Shirvan National Park
We visited the Shirvan National Park in November, met with the parks deputy director Seymur Karimov and spotted dozens of gazelles peacefully grazing. “The gazelle is a very emblematic animal for the people of Azerbaijan,” explains Seymur, “and with the constant presence of rangers in the park, poaching of the gazelle was almost eliminated.” The last time they caught poachers directly targeting the gazelle was in 2016. The poachers were caught by the rangers and had to pay a high fine. This seems to have had a strong signal and since then there were no more incidents. However, the villagers in the surrounding areas own lots of livestock, sheep, goats and cows, to sustain their livelihood. They graze within the parks vicinity, compete with the gazelles for food and degradate the pristine flora. Stopping the villagers from entering the park with livestock has now become an important part of the rangers daily activity. There are four ranger stations within the park where the rangers are on the look-out and also sleep. At the moment they patrol in their own clothing, but hopefully in the future they will receive uniforms. Training is done on the job.
With the help of a local guide, we speak to one of the rangers at the station. He explains the situation has improved tremendously. Before when they caught poachers and brought them to the police station, the officers would simply accept a bribe and release them and their weapons. The rangers felt helpless, so some “accidentally” slightly bent the poachers' weapons to make them unprecise. It took some time for the villagers to understand that the gazelles were protected, but now it is widely accepted.
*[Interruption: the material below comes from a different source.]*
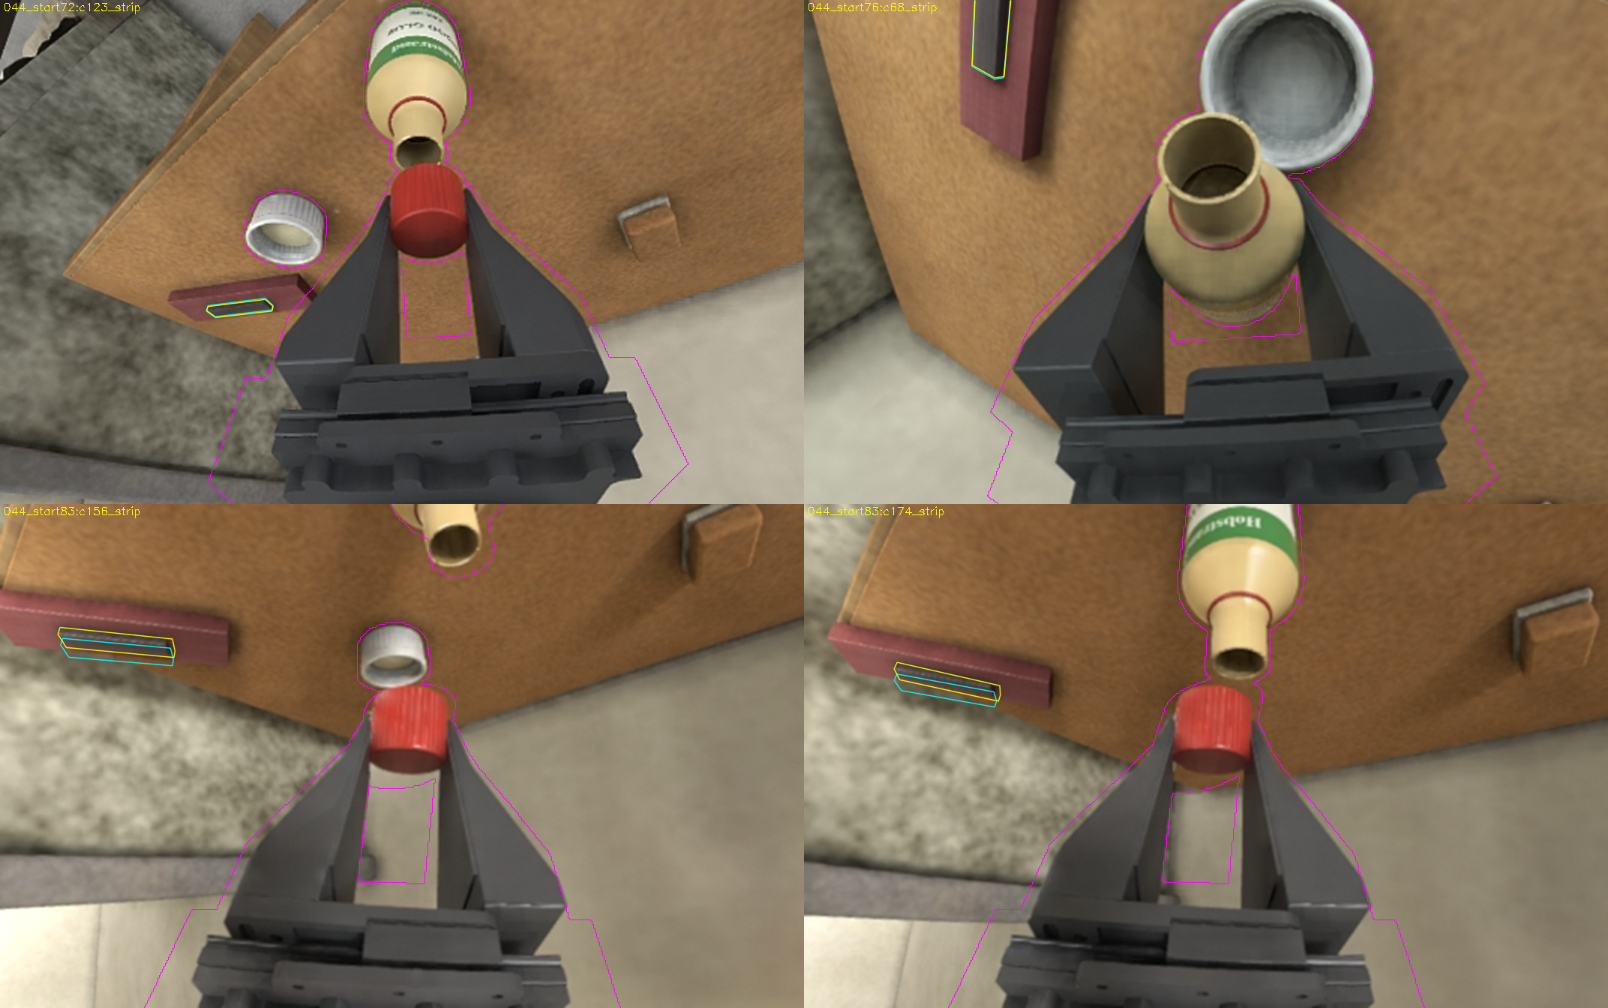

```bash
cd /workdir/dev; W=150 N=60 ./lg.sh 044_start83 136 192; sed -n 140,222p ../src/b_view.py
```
As the gazelles population in the Shirvan national park grew, the idea arose to resettle a few dozen individuals to other regions of their once natural distribution range. With the governments approval and funds generated by the WWF, 150 gazelles were introduced to five new protected areas. We met with Azerchin Muradov, deputy director of the Ilisu nature reserve and responsible for the surveillance of the resettled gazelles in the north-west of the country. The re-introductions started in 2010 but already now positive results can be seen. Azerchin shows us pictures of gazelles grazing close the shepherds with large flocks. It's indirectly an indication that there's almost no poaching and that domesticated animals and wildlife can co-exist. Threats to the gazelles are now caused by natural predators, such as wolves. In the Shirvan NP an estimated 30 individuals live. We even spotted their tracks!
Goitered gazelles (Gazella sulgutturosa) were once common from Georgia and Azerbaijan, Iran, Kazakhstan, China and all the way to Mongolia. Nowadays their populations are drastically decreasing in most of the countries of their natural distribution range. But there is an exception: Azerbaijan. At the beginning of the 20th century 50'000 goitered gazelles roamed the steppe and semi desert landscape of the Georgian and Azerbaijani lowland. But merciless poaching paid its toll and in 1960 only 150 individuals remained. Authorities finally responded to this drama, declared the hunting of the gazelles illegal and declared their last refuge as a nature reserve, nowadays the Shirvan National Park. These efforts bore the hoped for results. The population recovered and poaching was basically eliminated. Today 6000 goitered gazelles inhabit the park, even though these animals have gone through a severe genetic bottleneck.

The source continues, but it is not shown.